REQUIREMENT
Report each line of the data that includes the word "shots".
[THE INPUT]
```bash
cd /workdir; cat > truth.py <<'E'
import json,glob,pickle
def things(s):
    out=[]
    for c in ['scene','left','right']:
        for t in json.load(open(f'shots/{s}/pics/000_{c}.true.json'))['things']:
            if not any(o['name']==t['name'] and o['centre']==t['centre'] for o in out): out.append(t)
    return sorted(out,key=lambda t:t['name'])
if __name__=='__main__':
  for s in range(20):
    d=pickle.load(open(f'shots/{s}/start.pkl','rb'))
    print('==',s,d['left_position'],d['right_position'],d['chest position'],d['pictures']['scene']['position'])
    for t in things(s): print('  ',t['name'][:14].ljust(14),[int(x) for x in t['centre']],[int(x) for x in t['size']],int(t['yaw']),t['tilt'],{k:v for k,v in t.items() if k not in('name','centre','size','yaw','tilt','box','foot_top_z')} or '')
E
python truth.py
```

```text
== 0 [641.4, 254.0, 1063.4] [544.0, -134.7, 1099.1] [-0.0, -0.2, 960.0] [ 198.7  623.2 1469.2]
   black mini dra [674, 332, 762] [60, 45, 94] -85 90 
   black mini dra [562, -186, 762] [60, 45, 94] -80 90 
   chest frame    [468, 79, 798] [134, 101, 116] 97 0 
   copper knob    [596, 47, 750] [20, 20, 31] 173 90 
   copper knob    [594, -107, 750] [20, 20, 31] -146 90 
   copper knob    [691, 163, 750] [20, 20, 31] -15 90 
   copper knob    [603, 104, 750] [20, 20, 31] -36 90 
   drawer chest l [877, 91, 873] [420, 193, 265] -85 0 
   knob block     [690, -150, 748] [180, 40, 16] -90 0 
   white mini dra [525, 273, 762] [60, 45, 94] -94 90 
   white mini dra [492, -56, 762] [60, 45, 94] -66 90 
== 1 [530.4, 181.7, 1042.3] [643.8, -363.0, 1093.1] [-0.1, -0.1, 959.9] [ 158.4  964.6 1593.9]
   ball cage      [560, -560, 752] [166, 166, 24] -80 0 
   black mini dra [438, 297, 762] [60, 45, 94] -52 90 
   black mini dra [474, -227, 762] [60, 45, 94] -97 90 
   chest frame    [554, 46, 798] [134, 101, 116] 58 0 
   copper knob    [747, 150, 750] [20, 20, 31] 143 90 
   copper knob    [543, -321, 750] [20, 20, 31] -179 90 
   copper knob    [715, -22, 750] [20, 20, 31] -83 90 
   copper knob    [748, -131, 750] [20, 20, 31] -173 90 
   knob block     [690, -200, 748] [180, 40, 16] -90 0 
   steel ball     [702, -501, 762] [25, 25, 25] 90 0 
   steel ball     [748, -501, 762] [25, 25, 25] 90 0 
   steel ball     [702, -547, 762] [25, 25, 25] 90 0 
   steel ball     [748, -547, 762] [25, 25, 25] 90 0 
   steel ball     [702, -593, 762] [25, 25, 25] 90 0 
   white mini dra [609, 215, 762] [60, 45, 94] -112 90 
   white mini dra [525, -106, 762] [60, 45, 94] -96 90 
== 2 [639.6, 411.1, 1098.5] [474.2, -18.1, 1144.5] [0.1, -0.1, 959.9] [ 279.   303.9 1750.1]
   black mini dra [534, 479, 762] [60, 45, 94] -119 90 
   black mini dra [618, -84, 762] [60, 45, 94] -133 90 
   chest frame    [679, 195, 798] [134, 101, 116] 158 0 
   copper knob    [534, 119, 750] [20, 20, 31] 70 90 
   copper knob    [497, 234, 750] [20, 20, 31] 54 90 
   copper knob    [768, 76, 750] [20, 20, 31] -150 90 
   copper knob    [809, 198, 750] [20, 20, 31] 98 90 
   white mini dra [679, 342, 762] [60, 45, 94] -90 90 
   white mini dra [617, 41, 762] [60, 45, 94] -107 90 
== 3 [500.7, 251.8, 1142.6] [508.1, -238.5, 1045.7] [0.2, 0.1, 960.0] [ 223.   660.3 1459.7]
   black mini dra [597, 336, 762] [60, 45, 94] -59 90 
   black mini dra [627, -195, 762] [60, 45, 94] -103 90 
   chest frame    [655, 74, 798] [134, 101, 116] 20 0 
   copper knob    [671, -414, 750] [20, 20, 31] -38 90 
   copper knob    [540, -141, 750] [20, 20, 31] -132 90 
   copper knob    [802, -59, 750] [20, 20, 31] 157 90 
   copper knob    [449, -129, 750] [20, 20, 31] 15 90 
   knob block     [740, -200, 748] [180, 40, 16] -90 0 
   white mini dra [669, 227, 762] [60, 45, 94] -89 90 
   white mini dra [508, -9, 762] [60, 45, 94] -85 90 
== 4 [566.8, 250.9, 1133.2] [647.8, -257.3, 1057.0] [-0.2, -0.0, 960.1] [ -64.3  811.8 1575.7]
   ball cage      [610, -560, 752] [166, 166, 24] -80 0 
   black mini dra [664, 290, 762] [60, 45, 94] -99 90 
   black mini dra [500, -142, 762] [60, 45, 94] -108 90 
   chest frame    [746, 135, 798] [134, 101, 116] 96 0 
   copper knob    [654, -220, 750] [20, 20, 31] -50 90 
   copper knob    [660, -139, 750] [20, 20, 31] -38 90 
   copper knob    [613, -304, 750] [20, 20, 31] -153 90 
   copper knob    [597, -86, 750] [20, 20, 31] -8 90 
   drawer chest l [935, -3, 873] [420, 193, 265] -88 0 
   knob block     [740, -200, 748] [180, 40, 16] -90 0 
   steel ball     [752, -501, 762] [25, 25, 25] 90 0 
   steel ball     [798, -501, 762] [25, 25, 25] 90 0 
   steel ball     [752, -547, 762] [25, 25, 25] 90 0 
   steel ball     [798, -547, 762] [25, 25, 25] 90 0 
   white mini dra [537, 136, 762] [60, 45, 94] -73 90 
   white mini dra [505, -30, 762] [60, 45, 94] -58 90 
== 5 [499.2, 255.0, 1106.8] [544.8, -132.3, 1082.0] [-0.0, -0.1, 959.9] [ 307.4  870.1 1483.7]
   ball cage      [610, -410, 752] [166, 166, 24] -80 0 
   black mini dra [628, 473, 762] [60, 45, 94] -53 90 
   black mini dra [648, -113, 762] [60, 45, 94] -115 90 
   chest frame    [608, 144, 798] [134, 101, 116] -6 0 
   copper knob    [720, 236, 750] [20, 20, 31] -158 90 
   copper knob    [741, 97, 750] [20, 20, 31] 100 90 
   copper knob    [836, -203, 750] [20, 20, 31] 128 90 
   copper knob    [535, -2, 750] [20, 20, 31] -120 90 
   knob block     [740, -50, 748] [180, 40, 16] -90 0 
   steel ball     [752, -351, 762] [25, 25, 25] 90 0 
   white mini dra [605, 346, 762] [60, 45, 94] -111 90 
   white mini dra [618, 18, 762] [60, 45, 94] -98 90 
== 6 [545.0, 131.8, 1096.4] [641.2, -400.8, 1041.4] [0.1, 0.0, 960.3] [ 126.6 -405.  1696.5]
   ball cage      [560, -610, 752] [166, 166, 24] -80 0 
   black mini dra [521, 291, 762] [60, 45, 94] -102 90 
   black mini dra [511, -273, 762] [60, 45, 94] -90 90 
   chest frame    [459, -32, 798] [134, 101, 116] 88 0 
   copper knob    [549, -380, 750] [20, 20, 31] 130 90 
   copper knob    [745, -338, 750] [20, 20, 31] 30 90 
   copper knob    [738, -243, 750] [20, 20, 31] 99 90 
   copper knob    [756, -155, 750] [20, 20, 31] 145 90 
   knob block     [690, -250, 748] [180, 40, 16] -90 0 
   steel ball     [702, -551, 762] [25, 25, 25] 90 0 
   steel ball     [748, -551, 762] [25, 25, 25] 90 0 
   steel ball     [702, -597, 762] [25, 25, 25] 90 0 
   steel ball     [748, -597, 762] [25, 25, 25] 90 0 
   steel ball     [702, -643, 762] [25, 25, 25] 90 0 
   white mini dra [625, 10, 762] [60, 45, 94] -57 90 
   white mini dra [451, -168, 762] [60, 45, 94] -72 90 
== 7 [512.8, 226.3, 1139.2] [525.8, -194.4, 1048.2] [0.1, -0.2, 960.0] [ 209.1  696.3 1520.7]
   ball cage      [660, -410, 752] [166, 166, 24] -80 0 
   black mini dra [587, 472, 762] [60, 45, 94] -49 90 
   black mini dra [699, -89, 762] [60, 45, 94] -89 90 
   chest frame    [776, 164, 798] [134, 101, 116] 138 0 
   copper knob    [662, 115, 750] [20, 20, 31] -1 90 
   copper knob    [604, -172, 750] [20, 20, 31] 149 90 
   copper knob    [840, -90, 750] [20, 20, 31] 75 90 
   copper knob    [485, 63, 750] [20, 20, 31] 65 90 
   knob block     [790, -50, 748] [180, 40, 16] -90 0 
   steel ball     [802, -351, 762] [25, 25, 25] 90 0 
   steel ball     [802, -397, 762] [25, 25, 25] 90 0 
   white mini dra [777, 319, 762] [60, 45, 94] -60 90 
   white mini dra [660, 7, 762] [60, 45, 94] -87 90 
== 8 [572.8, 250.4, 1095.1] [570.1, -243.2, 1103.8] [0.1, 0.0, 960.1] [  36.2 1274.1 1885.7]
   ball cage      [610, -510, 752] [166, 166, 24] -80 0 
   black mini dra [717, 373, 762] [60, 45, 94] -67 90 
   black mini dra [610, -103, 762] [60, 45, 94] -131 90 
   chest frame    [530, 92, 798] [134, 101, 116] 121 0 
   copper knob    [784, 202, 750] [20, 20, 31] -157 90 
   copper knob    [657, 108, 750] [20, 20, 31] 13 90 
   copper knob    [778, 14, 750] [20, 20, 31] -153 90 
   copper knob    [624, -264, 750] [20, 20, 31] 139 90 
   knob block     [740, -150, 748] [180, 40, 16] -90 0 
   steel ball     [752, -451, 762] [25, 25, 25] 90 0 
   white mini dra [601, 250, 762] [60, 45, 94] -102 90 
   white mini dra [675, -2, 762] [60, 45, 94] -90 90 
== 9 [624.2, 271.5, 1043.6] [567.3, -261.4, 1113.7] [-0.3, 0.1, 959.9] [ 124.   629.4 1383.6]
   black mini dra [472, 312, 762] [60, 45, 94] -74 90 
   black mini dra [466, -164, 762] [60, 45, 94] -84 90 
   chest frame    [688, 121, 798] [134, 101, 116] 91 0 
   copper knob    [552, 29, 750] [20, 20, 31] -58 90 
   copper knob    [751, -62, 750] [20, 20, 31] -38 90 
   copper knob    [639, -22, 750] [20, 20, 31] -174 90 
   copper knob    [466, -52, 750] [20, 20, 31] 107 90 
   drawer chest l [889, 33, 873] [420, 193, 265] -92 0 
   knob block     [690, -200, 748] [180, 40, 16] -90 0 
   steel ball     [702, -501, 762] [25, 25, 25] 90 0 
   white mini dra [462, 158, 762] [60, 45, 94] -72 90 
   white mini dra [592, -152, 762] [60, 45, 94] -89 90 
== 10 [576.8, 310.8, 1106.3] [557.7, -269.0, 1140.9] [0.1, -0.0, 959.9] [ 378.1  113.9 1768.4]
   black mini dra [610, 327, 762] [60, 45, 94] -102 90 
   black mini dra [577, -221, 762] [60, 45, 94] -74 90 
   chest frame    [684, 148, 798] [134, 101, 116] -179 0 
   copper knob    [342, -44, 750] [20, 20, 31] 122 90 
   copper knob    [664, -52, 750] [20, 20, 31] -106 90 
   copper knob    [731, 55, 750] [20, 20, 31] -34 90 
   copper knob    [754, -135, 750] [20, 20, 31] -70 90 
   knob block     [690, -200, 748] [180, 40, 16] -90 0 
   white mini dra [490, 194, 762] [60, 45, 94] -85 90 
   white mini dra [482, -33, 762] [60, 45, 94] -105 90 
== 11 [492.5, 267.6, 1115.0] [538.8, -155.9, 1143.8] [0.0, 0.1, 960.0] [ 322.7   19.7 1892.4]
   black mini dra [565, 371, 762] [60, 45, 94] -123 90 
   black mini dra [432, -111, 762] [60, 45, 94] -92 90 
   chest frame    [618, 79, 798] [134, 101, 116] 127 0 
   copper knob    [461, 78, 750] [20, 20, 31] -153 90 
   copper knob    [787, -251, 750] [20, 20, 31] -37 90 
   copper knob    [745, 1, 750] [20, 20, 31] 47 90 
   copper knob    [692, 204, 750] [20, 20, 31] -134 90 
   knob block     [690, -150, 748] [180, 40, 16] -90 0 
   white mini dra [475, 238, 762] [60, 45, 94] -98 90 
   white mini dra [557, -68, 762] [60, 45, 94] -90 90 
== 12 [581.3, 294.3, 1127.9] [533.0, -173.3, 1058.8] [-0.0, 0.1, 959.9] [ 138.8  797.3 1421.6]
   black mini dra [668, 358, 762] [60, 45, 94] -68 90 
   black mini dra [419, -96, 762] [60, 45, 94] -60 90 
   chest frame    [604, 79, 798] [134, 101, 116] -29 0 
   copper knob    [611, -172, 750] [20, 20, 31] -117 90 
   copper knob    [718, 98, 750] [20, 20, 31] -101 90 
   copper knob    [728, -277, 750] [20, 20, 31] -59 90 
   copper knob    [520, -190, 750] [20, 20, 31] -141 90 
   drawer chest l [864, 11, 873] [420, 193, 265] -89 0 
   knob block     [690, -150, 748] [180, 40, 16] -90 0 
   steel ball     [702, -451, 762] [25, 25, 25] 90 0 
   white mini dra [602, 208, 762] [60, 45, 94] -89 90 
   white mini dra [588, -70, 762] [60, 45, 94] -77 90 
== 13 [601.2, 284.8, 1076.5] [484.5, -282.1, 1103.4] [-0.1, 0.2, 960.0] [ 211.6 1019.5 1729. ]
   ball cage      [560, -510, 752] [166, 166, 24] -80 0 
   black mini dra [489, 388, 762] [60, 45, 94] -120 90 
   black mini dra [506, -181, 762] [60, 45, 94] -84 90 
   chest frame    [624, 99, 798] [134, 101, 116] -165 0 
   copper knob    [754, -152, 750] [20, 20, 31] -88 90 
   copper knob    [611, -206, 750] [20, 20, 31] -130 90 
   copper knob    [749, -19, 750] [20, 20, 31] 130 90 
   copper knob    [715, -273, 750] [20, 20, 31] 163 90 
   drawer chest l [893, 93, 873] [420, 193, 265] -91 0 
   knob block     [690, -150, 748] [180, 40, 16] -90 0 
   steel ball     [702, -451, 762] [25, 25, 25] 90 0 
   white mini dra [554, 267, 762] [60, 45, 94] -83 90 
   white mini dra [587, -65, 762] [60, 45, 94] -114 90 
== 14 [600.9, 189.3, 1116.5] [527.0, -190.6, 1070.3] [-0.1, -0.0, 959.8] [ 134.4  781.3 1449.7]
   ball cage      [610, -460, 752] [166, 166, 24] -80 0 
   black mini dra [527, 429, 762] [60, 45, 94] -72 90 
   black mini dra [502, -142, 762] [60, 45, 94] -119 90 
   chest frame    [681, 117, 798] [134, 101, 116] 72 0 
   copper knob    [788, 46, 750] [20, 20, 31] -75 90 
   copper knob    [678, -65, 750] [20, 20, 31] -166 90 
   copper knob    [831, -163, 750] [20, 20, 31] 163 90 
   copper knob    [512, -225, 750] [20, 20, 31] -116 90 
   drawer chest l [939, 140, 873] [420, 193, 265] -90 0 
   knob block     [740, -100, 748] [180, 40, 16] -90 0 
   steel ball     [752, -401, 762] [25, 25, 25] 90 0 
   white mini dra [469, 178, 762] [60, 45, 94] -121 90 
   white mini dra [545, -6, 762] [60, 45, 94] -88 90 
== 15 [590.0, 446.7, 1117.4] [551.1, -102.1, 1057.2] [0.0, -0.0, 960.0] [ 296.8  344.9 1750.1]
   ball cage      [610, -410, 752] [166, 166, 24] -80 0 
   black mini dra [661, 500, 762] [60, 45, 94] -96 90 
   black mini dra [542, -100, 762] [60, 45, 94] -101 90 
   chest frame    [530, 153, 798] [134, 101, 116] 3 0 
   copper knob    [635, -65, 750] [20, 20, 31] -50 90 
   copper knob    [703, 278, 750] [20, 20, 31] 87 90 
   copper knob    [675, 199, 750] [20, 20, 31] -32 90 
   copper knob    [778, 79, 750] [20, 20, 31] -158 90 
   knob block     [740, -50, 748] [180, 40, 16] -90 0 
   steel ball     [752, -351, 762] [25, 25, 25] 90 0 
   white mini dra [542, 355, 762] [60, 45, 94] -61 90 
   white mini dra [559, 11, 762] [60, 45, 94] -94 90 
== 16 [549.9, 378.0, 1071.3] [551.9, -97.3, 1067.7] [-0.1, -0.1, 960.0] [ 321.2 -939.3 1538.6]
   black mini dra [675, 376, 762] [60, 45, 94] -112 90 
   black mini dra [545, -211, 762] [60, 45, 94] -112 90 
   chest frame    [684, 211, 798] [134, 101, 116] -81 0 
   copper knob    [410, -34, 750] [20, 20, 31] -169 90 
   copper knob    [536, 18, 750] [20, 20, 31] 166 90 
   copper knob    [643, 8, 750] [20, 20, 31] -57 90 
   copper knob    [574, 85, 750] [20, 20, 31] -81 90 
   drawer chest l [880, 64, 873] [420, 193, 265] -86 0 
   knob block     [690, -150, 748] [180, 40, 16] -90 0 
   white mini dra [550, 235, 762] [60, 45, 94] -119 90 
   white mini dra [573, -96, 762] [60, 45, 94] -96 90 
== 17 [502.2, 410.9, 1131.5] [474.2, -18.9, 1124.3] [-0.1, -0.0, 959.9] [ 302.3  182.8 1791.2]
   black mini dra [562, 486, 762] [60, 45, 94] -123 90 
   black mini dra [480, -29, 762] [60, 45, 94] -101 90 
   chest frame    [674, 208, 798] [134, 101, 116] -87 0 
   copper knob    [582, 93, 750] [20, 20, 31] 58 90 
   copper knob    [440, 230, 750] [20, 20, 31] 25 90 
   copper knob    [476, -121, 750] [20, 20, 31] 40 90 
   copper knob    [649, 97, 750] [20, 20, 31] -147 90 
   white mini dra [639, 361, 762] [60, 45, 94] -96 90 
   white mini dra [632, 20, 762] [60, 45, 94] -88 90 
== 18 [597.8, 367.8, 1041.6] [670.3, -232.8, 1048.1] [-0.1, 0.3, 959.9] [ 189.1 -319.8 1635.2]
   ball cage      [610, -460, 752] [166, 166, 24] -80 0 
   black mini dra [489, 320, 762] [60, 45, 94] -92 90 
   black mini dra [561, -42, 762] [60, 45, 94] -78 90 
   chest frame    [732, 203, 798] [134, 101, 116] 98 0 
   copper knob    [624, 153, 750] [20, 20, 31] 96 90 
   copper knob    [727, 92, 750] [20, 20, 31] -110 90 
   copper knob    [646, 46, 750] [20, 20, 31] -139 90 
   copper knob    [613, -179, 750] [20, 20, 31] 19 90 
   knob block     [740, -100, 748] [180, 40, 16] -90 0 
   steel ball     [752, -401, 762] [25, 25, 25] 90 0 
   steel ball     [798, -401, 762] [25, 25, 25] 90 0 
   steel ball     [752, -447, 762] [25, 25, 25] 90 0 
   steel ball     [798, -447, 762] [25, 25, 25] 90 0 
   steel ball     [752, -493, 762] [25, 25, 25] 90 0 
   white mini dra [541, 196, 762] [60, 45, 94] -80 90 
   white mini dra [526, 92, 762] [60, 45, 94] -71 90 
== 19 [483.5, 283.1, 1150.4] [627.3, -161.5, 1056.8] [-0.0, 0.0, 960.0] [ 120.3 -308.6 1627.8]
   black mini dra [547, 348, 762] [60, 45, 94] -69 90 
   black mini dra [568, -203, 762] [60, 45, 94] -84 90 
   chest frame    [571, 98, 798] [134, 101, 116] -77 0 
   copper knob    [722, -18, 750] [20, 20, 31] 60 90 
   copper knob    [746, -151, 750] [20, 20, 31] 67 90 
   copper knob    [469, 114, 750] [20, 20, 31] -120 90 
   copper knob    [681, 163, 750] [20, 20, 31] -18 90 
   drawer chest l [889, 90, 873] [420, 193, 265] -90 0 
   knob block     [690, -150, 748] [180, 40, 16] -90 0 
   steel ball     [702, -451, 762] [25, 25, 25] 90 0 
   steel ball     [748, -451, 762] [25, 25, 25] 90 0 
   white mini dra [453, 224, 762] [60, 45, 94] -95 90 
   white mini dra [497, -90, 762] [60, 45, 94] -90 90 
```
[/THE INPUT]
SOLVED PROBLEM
        for t in json.load(open(f'shots/{s}/pics/000_{c}.true.json'))['things']:
    d=pickle.load(open(f'shots/{s}/start.pkl','rb'))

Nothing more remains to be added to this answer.